Saturday, November 8, 2008

Is Keynes Dead in the Long Run?

It may turn out that the erstwhile discredited John Maynard Keynes’ key error may have been that, in the long run, he is not dead after all. What both the left and the right identify as today's problems and their solutions stir dusty memories from my generation of economists.

My generation entered the “dismal science” during the twilight years of Keynesian economics, but ripened in graduate school under the full force of the conservative, neoclassical revolution. Now, much of what my professors – including Martin Feldstein, Greg Mankiw and Larry Summers – taught us to cast away is coming back for a reprise. However, like George Carlin’s seven dirty words, the old Keynesian lingo still seems banished. Are these Keynesian terms below rising from the dead, only unspoken and invisible as ghosts?

Liquidity trap. We've relied on monetary policy to manage business cycles since Reagan – in particular, interest rates. Keynes posited a condition where confidence and interest rates might be so low that reducing interest rates further would have no effect on borrowing and economic activity. People would be just too fearful, and interest rates would be too low to matter. He called this condition the “liquidity trap,” and used it as an argument against those who advocated monetary policy instead of government spending (“fiscal policy”).
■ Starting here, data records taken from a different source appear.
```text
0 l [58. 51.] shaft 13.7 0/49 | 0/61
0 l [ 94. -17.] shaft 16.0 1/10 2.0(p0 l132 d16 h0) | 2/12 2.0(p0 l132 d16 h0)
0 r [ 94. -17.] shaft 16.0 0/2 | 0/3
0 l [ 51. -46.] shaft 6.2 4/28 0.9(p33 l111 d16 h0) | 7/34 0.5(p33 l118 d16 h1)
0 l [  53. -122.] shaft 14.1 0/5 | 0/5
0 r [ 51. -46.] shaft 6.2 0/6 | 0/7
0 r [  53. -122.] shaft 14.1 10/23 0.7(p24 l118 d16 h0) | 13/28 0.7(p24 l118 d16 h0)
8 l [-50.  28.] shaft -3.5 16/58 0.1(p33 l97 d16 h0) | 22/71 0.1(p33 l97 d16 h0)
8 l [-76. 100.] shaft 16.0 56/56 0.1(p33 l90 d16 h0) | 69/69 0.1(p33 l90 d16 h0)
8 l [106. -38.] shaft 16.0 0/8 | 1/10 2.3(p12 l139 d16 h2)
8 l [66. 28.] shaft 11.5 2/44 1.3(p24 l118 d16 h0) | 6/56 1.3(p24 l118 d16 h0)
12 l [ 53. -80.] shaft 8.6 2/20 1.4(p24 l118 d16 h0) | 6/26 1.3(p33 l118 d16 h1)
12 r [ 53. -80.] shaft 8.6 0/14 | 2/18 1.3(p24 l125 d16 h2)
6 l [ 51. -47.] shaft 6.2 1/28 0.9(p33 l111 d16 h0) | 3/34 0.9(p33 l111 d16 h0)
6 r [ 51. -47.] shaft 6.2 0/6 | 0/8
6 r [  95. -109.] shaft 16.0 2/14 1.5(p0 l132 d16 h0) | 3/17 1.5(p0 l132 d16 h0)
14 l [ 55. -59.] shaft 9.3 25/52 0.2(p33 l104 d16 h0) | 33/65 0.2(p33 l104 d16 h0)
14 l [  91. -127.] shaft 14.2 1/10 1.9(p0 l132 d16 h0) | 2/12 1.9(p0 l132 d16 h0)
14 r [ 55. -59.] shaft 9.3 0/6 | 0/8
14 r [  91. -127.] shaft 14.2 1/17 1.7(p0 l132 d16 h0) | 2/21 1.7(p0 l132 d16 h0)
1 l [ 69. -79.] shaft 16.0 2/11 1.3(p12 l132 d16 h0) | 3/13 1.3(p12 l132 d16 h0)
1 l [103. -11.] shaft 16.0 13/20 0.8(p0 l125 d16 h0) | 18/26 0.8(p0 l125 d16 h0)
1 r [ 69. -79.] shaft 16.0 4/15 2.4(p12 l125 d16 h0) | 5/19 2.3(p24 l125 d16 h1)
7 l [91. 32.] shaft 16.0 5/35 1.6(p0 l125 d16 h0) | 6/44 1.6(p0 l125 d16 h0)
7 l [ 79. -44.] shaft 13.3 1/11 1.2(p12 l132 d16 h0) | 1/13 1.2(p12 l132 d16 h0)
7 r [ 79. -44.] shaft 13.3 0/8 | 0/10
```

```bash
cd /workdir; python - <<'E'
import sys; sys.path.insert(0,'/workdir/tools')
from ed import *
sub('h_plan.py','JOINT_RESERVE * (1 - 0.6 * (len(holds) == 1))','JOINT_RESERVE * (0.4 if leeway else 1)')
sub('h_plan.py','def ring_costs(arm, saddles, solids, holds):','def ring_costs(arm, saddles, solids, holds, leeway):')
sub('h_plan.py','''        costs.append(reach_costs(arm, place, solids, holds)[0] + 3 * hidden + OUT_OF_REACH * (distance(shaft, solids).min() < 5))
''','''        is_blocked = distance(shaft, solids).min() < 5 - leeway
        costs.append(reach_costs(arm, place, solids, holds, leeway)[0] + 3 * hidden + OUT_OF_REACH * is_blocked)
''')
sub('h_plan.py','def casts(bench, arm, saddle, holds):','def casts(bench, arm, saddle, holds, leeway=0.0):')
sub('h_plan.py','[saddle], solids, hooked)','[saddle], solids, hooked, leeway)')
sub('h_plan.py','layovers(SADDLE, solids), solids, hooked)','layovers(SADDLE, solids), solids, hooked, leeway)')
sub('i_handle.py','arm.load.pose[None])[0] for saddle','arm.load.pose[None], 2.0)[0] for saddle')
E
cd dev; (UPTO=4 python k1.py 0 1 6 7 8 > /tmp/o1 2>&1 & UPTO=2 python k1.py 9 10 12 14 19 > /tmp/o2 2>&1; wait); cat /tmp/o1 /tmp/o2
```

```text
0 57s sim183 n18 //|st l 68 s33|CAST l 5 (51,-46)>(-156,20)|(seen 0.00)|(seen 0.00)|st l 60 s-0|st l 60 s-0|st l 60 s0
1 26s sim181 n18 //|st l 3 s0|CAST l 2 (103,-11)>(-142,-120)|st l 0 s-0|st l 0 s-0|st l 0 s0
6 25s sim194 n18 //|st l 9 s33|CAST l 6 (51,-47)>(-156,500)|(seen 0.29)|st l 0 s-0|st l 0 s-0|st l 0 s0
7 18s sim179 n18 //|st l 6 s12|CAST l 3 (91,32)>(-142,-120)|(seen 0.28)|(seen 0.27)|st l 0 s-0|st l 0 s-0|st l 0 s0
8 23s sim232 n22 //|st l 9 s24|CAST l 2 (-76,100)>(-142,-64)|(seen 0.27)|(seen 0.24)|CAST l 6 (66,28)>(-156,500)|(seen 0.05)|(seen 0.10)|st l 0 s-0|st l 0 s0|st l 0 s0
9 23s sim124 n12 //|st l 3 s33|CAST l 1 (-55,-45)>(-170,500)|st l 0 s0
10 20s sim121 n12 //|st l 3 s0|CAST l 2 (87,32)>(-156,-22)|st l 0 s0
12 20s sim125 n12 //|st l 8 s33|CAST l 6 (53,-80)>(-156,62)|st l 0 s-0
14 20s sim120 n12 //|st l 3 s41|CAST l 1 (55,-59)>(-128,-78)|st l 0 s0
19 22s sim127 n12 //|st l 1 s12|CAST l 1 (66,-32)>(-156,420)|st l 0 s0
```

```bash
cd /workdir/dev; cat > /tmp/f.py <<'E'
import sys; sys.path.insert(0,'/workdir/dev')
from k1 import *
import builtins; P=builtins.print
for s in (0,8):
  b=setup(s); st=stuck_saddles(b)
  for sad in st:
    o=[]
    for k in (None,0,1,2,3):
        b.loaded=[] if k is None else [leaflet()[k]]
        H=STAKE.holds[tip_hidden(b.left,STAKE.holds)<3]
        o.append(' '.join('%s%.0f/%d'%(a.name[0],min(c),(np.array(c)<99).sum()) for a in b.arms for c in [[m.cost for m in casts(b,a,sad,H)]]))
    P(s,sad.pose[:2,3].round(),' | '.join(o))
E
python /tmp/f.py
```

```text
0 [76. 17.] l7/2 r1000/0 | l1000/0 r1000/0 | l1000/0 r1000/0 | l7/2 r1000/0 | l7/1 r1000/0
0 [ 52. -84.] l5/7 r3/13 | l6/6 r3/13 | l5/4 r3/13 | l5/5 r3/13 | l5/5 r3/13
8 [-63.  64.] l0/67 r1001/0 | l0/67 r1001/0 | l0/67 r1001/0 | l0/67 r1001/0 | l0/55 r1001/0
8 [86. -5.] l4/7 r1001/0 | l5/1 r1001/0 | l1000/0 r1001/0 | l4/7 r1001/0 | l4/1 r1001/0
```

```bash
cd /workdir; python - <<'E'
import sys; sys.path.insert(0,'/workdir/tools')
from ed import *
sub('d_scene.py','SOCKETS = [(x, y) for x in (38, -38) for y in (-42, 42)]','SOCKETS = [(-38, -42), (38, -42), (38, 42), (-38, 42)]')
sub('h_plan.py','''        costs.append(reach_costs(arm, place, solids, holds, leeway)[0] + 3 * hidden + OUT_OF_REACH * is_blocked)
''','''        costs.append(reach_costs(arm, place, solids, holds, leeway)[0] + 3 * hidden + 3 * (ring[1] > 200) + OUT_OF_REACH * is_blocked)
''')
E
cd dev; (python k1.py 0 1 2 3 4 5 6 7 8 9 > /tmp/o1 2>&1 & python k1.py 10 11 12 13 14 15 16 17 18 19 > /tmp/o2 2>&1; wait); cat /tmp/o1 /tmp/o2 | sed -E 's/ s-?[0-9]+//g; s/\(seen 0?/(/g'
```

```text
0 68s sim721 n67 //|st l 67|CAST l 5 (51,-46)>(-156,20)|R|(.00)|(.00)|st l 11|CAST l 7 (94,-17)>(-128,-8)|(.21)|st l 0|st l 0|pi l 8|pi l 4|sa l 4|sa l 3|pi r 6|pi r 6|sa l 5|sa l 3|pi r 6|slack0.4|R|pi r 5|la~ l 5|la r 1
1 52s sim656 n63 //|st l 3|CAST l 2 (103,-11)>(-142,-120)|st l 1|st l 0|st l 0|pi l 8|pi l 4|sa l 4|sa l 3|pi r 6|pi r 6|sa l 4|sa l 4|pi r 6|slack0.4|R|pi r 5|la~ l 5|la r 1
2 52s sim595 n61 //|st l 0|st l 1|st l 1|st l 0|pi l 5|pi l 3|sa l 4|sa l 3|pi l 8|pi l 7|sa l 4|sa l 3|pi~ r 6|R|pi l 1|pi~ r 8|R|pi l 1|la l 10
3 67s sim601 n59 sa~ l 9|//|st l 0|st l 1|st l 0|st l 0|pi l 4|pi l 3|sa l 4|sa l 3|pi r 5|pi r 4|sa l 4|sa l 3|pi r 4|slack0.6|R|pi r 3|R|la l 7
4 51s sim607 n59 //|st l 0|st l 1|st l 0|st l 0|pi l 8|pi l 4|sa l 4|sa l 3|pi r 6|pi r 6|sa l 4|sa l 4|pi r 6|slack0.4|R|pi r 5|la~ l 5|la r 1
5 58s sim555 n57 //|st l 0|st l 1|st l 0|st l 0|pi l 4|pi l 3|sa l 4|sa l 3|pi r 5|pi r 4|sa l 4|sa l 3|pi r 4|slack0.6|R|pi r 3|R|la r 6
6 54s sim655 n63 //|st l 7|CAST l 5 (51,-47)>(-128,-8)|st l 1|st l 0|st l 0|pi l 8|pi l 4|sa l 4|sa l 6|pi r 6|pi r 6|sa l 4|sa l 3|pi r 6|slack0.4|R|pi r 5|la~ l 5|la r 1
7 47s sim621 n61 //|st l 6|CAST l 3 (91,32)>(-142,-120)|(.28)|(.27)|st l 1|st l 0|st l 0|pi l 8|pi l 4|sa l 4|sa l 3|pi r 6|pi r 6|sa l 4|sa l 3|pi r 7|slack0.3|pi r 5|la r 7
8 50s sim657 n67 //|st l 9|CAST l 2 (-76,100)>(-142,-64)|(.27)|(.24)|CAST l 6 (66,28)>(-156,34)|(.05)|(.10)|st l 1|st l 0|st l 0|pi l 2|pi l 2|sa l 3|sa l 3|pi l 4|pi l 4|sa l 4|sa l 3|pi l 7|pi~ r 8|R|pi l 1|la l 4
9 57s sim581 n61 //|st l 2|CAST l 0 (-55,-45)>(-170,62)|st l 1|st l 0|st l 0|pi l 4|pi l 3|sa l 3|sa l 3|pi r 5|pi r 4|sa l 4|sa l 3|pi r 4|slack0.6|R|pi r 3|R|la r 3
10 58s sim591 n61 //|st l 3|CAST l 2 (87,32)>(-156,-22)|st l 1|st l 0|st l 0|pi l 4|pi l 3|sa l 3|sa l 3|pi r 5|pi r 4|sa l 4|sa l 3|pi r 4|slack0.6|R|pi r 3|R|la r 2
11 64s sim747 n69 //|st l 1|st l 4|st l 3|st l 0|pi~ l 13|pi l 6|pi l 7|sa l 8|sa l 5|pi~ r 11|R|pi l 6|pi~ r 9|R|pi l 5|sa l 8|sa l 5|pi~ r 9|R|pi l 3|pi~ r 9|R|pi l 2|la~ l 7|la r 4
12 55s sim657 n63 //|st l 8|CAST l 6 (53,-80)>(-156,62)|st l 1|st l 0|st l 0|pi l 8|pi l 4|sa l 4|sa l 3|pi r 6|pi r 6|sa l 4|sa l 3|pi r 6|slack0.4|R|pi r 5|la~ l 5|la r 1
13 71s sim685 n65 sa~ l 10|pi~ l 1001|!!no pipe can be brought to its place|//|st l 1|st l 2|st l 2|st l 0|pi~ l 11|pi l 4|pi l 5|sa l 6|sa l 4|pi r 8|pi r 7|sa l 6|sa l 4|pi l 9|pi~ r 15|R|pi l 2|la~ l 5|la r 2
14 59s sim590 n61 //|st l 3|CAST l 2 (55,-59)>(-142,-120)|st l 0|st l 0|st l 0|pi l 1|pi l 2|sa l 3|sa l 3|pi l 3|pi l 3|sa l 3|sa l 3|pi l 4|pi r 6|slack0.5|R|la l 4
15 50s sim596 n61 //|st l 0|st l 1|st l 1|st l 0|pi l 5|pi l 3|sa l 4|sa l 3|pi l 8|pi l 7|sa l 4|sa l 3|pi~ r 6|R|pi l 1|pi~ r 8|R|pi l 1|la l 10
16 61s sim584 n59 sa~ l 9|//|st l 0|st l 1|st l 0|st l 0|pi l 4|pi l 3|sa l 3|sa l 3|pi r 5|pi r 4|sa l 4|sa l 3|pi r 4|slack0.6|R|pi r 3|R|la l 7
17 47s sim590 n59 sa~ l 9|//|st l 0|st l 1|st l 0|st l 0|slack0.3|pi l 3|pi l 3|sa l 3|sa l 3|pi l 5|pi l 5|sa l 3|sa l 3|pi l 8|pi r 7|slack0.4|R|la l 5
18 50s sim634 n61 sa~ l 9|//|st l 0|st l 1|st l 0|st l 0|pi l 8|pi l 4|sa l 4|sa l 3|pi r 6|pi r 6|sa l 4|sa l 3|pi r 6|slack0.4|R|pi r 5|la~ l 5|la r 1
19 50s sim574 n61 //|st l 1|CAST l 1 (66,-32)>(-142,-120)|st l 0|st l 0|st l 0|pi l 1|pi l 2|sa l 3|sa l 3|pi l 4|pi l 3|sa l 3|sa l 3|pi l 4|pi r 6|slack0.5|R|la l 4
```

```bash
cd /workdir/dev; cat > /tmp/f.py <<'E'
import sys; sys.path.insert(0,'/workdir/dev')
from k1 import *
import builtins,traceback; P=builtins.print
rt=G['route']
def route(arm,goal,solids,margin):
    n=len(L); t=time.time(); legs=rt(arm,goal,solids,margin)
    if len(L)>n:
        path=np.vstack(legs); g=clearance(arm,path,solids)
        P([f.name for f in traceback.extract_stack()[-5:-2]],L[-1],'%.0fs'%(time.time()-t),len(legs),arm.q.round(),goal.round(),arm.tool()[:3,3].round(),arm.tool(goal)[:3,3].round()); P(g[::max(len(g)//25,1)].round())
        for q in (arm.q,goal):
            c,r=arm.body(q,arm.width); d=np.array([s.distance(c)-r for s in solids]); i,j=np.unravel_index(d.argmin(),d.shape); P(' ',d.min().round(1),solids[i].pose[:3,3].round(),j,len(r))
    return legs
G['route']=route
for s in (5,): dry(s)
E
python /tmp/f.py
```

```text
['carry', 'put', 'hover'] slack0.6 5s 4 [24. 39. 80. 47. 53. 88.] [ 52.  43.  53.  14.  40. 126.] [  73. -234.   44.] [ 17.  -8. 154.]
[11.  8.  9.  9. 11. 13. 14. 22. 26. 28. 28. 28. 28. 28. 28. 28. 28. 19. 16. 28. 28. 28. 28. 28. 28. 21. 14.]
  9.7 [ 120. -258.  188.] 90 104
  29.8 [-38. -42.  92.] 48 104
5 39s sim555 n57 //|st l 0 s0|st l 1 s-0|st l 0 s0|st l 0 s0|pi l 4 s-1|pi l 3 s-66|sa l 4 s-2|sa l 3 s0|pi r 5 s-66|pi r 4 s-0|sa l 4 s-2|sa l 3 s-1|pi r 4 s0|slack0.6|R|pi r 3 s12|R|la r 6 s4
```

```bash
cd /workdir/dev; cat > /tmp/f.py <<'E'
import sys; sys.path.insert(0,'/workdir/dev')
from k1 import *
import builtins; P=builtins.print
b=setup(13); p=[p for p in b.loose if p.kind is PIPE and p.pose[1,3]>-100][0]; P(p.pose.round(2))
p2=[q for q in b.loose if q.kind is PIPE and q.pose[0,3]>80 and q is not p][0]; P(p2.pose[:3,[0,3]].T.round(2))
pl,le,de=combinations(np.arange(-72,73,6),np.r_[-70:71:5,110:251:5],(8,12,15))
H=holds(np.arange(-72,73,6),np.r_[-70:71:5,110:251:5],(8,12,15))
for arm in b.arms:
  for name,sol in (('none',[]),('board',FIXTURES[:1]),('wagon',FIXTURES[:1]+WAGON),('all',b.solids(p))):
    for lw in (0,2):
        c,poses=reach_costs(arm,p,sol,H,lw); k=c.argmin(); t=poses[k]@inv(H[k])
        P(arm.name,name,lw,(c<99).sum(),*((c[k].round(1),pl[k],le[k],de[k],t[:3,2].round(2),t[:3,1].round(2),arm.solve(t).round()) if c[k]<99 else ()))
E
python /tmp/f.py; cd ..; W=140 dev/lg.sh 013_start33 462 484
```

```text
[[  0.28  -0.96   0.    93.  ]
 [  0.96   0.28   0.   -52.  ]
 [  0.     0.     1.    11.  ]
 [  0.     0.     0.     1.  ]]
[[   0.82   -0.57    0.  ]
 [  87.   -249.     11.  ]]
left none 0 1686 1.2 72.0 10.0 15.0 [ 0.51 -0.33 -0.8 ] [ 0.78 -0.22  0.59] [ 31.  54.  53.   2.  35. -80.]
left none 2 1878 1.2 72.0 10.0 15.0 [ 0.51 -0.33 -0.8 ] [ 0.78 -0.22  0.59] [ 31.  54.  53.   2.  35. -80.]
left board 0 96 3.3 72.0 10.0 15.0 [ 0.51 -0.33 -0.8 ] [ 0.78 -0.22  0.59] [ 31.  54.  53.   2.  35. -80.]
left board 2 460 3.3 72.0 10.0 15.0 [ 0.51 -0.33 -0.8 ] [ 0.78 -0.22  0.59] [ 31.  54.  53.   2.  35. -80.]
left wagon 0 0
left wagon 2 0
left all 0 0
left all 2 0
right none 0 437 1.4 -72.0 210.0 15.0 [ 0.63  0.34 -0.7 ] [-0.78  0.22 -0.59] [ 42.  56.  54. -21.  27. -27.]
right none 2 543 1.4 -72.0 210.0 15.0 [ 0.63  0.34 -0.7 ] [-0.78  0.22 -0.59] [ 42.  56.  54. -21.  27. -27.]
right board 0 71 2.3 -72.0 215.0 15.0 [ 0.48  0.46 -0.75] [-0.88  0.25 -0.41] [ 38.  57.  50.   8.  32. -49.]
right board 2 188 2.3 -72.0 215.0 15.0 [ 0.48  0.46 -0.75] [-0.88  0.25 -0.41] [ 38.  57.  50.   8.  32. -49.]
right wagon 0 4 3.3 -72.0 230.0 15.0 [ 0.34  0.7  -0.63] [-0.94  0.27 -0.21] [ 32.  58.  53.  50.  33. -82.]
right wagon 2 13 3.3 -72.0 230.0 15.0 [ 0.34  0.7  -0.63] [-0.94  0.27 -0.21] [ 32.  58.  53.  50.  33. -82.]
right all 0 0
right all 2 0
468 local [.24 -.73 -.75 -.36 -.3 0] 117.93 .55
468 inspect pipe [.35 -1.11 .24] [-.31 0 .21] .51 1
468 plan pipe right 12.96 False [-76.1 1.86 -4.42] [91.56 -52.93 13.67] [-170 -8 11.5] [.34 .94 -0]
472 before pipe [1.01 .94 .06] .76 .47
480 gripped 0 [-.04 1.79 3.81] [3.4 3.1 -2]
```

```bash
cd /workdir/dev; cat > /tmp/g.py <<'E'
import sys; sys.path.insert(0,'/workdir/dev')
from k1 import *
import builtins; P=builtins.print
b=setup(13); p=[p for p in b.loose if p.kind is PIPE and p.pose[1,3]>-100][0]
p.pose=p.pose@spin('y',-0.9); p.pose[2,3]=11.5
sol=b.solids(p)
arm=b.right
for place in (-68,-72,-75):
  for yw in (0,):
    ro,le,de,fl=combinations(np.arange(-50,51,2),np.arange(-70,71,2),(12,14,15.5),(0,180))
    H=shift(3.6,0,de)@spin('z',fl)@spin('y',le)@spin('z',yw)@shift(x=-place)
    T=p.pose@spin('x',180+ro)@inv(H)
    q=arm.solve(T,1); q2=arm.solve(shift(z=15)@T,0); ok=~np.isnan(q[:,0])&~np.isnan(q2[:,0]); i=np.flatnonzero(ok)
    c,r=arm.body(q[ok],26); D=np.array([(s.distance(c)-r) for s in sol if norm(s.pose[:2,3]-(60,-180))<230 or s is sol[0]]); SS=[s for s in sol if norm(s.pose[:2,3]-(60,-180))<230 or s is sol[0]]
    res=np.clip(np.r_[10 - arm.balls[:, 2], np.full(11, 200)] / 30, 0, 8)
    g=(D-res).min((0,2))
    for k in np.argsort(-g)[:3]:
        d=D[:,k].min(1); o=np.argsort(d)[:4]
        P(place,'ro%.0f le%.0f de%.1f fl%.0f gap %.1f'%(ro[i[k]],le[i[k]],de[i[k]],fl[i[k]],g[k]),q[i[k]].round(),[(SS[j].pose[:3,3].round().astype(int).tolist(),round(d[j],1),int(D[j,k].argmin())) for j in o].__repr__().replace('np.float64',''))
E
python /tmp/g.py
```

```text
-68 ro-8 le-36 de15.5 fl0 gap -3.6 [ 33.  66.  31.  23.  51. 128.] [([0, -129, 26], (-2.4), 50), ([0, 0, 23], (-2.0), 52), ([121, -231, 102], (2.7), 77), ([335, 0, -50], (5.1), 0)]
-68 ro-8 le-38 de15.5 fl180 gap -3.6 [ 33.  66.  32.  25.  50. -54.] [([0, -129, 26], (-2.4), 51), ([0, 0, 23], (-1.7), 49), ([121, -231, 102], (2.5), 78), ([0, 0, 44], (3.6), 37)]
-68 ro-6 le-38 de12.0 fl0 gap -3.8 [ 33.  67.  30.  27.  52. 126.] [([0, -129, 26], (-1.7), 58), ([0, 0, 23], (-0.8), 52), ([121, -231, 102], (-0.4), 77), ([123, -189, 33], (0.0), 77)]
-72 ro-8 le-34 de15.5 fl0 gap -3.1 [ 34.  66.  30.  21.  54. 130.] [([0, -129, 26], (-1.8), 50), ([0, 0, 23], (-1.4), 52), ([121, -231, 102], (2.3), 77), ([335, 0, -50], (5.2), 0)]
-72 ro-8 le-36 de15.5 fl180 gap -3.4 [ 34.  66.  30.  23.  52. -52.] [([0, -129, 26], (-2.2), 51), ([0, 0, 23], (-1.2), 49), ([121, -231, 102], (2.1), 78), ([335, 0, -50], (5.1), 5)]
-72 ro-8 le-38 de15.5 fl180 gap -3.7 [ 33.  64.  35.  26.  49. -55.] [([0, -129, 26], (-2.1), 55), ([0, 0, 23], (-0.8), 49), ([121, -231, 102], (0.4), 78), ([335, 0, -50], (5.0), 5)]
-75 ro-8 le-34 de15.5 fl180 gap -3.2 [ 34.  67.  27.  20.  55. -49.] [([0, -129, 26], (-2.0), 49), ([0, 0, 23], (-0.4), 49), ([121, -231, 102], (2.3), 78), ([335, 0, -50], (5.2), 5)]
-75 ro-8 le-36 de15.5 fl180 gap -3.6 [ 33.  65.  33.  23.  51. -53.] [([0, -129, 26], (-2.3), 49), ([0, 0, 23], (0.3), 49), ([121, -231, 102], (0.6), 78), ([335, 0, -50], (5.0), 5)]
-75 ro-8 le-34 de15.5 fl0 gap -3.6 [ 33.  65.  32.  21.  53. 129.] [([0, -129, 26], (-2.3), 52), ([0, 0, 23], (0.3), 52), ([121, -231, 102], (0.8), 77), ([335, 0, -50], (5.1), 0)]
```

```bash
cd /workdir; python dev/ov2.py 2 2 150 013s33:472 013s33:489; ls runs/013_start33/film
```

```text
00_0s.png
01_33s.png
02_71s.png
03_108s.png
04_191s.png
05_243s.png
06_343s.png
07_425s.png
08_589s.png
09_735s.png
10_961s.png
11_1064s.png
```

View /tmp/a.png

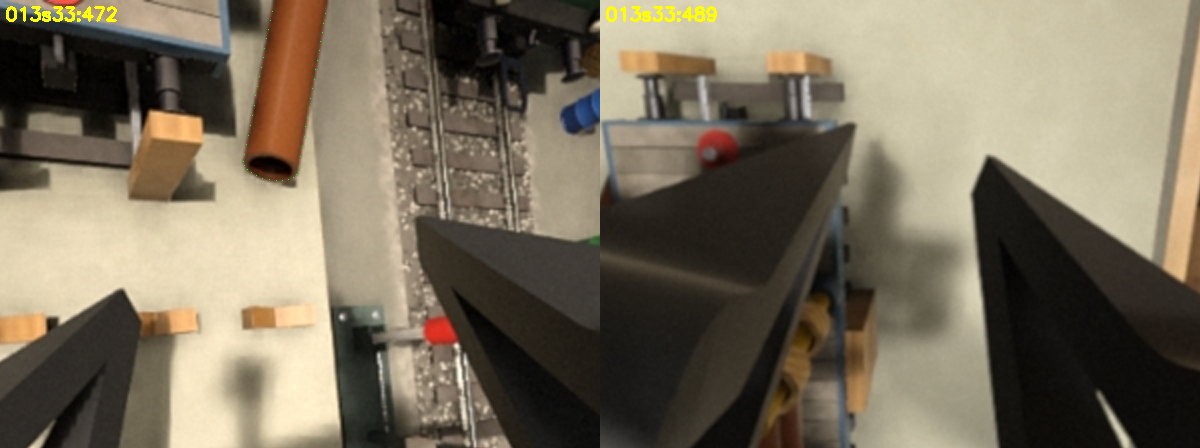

If our current state is not a liquidity trap, then what is? Our recent death spiral began when the Fed slammed its foot down on the interest rate gas pedal but the lending community completely failed to respond.

Fiscal multiplier. Keynes prescribed government deficit spending in economic downturns. He argued that supply-side interventions would fail due to the liquidity trap, plus the slowness of supply-side policies (thus the “in the long run, we are all dead” quote). He predicted that supply-side stimuli wouldn’t work as long as aggregate demand stayed low and nobody had the confidence to buy things. Therefore, he favored direct government spending over tax cuts, because buying roads and bridges and hiring people would “prime the pump” and get production started again. Sound familiar? Both left and right say the next stimulus package has to include direct federal spending. Feldstein declared last spring's fizzled tax rebates a miscalculation on his part and on the part of his fellow neoclassicists.


Automatic stabilizer. Keynesian economists taught that governments should embrace deficits during downturns because a downturn is the worst time to cut spending and raise taxes. It is the time when people need the most safety net spending, such as unemployment benefits. Also, tax revenues naturally decline as the income base falls. The last thing people need during a recession – Keynesians said – is for higher taxes to cut their take-home pay even more. Now, even most Republican fiscal conservatives are willing to use deficit spending as a stabilization tool.

Neoclassical theory predicts that government spending will just “crowd out” private business investment, resulting in zero net growth. True, the size of the economy is the sum of government spending, consumer spending, private investment and net exports, so increasing government spending seems like it should grow the economy. But deficits would drive up interest rates and drive down the private investment part of the equation. Government spending would also drive up inflation, decreasing the consumer spending part of the equation (in inflation adjusted dollars) and exports. Rational expectations could even make these mechanisms cancel the stimulative effects of government spending sooner rather than later.

Are the Keynesians right, after all? We’ll know in four to six years. Are the neoclassicists right, after after all? We’ll know that in two to twenty years, as the pipers come calling. Place your bets.

1 comment:

Unknown said...

Most economists envision the fiscal multiplier in the form of WPA-style projects. You touch on that assumption when you reference roads and bridges. What about research and development? I propose that direct investment in R&D, particularly if the resulting intellectual property is "purchased" into the public domain, would increase the production possibilities frontier and create the necessary investment opportunities to spur demand for capital. The resulting economic activity would be much more organic and genuine than building infrastructure that nobody really needs.

There hasn't been much work in this area, particularly since forecasting the impact of R&D spending is so speculative. But in the Information Age, we cannot afford to ignore this factor.